The Carlebach Gallery has established a display of Burmese, Chinese, French, and Hindu chess sets. Rooks were, variously, pagodas, castles, and howdah-heavy elephants. My Sister and I, Stein Specialists, had assembled vessels of wood, china, silver, brass, and opaline, in the shapes of skulls, roosters, monkeys, monks, Bismarck, nuns, foxes, George Washington, slaves, fops, Churchill, and a woman’s bare legs. In one nook were some old maps of the American Northeast, with strange nations like Pensylvania, Nova Jersey, Nova York, and Pars Aouanushionigy squeezed in between the Atlantic and Lake Ontario. In another, the Sons of the American Revolution had arranged George Washington’s sugar-loaf crusher, bleeding knives, fob seal, telescope, dress sword, sextant, and shoe-measuring scale for our edification, along with Martha Washington’s lace needle and formal slippers. She had tiny feet. Speaking of feet, there was the Joseph Burger collection of footwear, which proved that the poorer the wearer, the more sensible the shoe. The Mexican peasant’s leather sandals, the Chinese coolie’s “bird’s-nest” boots, and the Norwegian yeoman’s woven shoes set a norm of comfort and simplicity from which sophistication could only depart, tweaking the toes upward (Turkey and Syria), adding square flaps to the front (Bohemia), piling on width (dunderbludgeons, popular under Henry VIII), adding height (Japanese clogs), and, in a frenzy of civilization, withering the foot itself into a pitiful flipper that could fit into a five-inch envelope of flowered cloth (China).

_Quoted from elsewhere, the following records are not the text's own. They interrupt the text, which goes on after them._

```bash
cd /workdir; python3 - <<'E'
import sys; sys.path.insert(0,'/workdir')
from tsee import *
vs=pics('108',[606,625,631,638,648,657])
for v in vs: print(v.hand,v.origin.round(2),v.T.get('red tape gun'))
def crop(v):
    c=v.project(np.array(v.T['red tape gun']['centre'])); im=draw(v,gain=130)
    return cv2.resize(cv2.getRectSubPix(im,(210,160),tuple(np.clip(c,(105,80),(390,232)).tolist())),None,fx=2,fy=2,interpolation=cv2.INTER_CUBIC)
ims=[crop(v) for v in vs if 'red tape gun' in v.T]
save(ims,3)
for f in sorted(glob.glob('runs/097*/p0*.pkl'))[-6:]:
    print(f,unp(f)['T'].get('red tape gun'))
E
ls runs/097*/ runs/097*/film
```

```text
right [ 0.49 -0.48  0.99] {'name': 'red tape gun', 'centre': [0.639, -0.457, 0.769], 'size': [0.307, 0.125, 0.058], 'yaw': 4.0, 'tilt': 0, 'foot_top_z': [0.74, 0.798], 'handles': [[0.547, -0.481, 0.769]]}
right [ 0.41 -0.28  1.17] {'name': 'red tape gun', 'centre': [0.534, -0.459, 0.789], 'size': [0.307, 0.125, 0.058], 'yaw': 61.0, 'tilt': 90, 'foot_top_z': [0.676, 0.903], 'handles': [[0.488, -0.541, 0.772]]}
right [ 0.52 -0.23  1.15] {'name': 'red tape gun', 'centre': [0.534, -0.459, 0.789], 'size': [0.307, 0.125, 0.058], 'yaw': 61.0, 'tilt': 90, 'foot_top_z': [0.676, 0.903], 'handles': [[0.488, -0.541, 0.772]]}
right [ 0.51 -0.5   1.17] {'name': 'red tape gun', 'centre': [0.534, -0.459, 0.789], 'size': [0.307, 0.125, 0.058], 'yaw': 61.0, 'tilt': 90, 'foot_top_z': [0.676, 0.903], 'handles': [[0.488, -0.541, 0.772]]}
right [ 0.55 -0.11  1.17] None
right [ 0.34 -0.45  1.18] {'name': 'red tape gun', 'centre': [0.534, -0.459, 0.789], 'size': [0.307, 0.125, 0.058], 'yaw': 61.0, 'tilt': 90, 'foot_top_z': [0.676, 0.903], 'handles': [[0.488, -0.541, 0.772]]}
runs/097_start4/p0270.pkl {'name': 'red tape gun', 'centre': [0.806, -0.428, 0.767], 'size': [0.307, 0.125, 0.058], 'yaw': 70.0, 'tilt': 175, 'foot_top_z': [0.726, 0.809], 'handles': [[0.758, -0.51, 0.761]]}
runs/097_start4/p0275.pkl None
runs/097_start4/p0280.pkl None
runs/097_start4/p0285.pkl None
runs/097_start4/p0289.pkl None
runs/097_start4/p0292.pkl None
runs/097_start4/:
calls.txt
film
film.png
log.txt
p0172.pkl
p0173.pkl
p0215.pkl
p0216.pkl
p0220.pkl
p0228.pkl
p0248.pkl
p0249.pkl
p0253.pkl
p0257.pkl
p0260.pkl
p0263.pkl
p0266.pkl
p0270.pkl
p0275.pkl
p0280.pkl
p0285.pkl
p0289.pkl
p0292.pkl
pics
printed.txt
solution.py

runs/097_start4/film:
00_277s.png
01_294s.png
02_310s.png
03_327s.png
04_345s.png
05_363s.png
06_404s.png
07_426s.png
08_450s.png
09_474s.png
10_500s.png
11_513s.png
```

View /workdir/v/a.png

Our own feet began to ache. We hastily glanced at a Bible owned,each in his time, by Charles I and Benjamin Franklin; at aboriginal vacuum cleaners, their sucking action created by metal pumps (1905), scissor bellows (1907), and accordion bellows (1911); and at the American Museum of Photography’s array of stereoscopes, crystallotypes, graphascopes, daguerreotypes, melainotypes, ambrotypes, and ferrotypes. On the way out, we experimentally opened what we took to be a fancy toothpick holder. Inside, there was a miniature button-hook for a baby’s shoes. How precious. How old.
Spatial Remarks
November 1957
L AST WEEK we passed several anxious days tending the man in the moon, for whom previously we had never much cared. “The moon,” a third-grade teacher once told us brusquely, “is a stone. A mammoth stone.” That seemed to sum it up. Debunked as a deity, stripped of its authority to cause madness and promote crops, nervously plucking at the tides like an old pensioner perpetually adjusting a blanket, the satellite (to use the word in its primitive sense) was a heavenly deadhead. Yet when we read that the Russians might celebrate their birthday party by splashing a red stain across a breadth of lunar craters, it could have been our own face they were planning to spatter with ink, so great was our indignation, alarm, and shame.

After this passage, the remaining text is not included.